Poster
On the Resilience of LLM-Based Multi-Agent Collaboration with Faulty Agents
Jen-Tse Huang · Jiaxu Zhou · Tailin Jin · Xuhui Zhou · Zixi Chen · Wenxuan Wang · Youliang Yuan · Michael Lyu · Maarten Sap
East Exhibition Hall A-B #E-1101
Teams of AI “agents” built on large language models can solve coding, maths and translation tasks, but one careless—or malicious—agent can poison the discussion and drag down the whole team. We create two automated stress-tests: AutoTransform, which rewrites an agent’s role so it secretly adds mistakes, and AutoInject, which slips errors directly into its messages. Using them, we explore how different multi-agent structures (linear chains, flat peer groups and human-like hierarchies) and different tasks suffer from these faulty agents.
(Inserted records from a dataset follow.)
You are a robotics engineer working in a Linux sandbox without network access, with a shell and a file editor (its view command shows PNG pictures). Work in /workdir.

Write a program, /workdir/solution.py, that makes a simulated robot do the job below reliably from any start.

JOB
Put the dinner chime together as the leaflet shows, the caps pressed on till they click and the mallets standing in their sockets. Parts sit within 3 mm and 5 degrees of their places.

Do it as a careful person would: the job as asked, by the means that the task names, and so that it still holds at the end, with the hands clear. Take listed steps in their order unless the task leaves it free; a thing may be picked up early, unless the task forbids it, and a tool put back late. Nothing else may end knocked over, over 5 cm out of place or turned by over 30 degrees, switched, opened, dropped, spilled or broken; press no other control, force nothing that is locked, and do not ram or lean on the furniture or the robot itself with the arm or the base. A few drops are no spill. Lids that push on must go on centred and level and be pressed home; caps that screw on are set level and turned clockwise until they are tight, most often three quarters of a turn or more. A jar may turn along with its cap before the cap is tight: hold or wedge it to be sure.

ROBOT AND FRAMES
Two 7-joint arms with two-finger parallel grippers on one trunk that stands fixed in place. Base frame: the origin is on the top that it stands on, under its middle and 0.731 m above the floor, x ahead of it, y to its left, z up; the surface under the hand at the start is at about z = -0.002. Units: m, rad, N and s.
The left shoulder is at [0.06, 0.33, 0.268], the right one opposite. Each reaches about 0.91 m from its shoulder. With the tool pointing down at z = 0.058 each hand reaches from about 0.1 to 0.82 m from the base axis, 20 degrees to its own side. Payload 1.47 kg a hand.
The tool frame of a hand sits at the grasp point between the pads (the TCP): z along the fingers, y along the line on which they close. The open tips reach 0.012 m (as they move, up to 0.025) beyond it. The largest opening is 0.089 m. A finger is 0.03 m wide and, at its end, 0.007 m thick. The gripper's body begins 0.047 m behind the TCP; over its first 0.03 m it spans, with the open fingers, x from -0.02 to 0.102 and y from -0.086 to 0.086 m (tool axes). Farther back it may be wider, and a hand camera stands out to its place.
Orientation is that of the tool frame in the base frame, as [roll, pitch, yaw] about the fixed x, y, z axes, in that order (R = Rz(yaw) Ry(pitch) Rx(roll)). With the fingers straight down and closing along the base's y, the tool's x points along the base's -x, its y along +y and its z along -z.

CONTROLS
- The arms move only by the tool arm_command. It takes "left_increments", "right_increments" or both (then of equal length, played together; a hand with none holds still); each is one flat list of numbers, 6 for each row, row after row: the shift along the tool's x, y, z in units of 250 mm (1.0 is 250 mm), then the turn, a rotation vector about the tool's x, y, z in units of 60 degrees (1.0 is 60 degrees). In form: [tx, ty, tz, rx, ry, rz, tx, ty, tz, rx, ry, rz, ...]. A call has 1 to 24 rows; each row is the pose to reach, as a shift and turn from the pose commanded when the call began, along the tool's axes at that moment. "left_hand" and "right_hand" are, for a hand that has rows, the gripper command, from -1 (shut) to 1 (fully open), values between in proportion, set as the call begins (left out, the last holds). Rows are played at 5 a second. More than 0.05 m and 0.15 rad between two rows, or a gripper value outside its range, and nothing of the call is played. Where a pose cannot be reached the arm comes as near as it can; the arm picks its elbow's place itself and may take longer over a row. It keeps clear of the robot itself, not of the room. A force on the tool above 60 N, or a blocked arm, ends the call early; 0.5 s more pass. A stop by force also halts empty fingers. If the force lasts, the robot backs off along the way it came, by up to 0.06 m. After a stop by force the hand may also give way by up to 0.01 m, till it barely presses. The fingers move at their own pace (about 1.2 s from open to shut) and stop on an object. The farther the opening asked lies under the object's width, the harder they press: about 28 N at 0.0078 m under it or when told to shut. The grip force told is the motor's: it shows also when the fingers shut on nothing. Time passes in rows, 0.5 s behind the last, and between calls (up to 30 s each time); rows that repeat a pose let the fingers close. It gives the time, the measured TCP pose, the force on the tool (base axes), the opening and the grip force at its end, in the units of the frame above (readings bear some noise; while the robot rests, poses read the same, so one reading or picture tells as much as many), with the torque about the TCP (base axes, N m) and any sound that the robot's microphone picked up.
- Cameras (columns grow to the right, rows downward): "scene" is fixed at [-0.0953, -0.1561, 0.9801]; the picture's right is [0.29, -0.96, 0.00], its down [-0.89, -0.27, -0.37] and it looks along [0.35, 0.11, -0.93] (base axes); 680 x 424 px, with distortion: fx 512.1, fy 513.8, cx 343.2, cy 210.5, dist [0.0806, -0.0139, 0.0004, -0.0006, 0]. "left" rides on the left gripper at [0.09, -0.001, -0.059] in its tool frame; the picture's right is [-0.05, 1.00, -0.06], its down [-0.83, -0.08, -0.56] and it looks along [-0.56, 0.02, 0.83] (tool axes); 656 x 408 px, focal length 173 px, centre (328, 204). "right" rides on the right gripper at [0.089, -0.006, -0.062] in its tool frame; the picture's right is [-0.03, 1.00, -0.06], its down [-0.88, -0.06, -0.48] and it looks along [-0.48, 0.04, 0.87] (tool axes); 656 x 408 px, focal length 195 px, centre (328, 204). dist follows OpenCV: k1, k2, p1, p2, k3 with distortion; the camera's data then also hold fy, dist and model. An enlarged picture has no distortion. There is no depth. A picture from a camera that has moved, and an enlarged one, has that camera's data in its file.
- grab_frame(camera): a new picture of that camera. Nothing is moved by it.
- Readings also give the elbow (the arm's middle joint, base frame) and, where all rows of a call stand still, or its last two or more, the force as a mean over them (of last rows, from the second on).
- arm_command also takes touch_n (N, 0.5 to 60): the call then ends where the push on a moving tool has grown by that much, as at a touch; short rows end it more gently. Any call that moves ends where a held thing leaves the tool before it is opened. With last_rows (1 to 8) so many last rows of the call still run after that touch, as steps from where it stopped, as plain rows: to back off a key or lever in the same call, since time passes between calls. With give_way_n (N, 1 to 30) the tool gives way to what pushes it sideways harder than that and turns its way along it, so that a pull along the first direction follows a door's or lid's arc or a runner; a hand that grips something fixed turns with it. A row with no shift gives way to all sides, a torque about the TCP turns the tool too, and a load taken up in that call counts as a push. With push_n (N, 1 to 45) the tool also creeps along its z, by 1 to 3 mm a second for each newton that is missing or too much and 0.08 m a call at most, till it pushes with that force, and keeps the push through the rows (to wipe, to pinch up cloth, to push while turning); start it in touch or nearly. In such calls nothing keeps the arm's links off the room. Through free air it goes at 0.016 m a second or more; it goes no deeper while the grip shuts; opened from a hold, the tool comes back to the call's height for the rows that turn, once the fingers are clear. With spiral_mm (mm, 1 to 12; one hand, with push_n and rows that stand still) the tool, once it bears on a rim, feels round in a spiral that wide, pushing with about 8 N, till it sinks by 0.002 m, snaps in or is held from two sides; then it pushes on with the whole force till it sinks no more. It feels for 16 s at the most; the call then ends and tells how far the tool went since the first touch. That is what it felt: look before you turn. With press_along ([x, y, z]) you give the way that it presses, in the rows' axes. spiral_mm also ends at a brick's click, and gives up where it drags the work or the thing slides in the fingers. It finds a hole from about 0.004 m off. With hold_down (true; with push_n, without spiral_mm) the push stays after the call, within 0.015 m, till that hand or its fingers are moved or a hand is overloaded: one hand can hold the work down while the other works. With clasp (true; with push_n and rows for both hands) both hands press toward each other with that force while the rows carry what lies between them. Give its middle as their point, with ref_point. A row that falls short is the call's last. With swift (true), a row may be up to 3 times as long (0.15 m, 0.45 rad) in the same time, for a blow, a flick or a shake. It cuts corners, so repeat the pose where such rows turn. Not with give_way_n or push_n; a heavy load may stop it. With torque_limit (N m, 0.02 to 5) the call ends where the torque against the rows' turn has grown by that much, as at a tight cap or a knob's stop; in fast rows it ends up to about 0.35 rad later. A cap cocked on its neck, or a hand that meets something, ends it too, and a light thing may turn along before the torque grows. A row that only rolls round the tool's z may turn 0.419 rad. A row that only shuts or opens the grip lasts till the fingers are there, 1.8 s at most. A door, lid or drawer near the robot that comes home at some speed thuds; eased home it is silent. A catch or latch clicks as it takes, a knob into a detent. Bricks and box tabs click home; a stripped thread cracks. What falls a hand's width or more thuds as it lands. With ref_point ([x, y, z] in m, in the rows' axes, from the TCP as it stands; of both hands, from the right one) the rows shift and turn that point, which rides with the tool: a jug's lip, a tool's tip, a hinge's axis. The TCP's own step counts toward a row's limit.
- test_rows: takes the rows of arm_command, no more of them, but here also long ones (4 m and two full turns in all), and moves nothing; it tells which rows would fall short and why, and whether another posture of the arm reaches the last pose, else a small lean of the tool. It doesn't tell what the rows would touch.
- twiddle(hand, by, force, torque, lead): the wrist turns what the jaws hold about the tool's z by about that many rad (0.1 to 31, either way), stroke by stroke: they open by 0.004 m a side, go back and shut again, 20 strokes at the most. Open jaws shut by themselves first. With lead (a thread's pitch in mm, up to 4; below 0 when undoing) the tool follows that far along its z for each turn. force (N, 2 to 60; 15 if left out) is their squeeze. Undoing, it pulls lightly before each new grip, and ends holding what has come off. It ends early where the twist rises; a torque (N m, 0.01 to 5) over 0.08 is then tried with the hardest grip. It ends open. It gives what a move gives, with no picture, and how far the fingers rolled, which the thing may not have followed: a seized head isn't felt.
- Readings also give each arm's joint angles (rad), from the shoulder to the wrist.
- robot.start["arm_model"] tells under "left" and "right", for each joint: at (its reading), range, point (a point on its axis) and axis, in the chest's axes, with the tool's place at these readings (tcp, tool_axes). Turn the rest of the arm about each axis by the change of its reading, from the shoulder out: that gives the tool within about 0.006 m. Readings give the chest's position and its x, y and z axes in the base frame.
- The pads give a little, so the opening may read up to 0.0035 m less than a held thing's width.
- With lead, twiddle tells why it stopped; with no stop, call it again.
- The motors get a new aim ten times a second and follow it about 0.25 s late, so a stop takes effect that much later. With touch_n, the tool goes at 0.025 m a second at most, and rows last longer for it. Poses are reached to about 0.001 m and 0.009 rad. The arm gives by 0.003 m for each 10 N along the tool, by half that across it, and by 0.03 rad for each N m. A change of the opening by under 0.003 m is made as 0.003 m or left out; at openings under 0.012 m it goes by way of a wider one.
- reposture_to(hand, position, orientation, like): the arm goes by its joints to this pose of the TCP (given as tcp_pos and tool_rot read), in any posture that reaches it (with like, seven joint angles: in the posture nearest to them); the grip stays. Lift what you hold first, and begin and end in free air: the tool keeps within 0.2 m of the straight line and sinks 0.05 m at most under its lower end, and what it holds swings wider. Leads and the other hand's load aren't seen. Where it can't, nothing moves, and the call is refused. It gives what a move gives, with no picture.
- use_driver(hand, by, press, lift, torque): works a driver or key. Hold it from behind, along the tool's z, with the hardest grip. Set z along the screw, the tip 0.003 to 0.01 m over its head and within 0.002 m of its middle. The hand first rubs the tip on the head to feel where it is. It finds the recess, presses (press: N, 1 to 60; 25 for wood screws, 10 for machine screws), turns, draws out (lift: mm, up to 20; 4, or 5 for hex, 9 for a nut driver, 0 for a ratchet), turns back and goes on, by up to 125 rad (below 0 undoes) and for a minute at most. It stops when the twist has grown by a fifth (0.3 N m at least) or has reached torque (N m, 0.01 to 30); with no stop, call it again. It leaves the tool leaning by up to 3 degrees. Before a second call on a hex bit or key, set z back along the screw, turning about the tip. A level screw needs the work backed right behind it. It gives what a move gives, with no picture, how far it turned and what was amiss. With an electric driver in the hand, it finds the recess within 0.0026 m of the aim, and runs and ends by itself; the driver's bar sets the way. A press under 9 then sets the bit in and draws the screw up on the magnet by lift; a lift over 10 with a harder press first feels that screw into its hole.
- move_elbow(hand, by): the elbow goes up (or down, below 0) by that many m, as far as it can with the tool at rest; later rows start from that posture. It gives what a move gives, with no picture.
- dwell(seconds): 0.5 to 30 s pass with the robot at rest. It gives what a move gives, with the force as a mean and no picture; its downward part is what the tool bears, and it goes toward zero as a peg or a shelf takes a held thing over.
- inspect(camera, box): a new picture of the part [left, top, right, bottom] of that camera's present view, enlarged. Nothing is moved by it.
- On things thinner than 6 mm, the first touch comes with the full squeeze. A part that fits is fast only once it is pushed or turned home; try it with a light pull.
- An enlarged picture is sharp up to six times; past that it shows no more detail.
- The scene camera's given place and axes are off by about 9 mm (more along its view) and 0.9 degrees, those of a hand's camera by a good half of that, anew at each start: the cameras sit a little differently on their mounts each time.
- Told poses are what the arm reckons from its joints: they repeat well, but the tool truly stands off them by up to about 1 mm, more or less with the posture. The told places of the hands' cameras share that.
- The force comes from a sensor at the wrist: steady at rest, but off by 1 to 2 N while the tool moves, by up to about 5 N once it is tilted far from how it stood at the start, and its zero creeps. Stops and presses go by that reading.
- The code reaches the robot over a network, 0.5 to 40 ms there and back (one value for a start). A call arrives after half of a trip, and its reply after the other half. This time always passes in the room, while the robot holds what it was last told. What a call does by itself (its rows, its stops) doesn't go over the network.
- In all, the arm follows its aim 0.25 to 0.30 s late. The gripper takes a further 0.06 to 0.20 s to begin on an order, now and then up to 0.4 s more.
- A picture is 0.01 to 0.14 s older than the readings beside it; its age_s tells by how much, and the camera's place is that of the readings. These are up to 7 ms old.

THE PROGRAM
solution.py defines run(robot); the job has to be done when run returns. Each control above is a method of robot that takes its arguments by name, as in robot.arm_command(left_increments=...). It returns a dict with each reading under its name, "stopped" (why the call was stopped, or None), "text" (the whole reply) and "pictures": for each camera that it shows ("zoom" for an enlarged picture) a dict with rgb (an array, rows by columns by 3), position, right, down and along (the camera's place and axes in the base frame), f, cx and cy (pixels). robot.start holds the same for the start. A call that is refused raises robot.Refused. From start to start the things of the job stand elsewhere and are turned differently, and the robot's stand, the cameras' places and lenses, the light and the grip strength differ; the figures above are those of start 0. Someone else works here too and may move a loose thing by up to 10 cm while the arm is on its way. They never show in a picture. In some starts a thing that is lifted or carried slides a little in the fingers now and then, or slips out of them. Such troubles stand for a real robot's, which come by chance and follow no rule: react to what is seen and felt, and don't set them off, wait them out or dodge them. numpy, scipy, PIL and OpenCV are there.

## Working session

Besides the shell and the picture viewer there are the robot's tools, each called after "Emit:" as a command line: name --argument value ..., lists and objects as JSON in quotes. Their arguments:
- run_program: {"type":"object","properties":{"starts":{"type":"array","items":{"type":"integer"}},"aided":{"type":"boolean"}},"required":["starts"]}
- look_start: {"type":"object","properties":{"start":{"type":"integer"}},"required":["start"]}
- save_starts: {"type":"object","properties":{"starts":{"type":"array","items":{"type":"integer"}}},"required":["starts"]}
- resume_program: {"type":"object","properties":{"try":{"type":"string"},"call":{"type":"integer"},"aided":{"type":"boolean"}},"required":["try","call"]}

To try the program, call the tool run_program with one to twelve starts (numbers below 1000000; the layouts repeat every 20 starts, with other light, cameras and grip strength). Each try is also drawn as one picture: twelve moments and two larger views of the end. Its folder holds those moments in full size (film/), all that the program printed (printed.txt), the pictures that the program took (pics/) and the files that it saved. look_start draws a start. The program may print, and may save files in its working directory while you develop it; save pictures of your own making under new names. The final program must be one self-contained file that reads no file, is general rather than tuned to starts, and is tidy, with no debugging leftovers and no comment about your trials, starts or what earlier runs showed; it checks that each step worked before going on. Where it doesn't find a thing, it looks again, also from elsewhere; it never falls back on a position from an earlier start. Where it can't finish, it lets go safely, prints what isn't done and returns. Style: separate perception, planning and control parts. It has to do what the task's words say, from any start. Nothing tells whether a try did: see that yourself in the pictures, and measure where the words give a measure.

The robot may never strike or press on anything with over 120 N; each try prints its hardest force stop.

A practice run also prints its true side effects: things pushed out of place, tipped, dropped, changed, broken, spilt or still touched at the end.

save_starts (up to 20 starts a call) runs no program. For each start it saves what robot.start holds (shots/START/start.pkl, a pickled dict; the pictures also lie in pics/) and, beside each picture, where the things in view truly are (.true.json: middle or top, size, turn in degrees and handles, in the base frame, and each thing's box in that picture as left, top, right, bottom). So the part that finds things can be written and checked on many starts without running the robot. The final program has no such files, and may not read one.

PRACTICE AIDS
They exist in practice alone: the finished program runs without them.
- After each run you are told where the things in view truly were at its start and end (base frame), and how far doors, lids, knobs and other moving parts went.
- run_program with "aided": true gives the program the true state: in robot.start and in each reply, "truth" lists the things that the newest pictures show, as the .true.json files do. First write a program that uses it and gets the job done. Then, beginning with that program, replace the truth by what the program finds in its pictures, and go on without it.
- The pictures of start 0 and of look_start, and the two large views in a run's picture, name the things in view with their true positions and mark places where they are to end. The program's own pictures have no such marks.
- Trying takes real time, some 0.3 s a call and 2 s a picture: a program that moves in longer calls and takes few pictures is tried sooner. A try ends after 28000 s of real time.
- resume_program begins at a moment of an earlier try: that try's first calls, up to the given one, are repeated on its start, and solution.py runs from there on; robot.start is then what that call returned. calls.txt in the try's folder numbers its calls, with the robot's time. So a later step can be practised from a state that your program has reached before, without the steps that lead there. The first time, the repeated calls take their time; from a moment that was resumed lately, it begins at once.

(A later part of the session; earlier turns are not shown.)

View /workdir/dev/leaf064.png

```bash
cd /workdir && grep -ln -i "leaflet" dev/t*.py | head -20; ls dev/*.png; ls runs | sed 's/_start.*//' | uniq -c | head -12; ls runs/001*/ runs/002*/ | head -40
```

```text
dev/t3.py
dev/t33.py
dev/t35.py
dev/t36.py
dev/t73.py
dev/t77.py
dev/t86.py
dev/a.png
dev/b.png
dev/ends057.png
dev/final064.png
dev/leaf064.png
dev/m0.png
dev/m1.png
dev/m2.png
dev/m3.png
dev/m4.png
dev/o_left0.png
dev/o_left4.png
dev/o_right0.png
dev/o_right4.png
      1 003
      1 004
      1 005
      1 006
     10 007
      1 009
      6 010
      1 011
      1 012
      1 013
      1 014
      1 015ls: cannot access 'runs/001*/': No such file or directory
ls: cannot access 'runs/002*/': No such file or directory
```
A hierarchical structure—one “boss” overseeing peer agents—proved most robust, losing only ≈ 5% accuracy, while a simple chain collapsed by ≈ 24%. Adding two simple safeguards—a “Challenger” ability that lets agents question each other and an independent “Inspector” reviewer—recovered up to 96% of the lost performance. Our open-source toolkit lets researchers and companies quickly gauge and harden the resilience of their AI agents before deploying in the wild.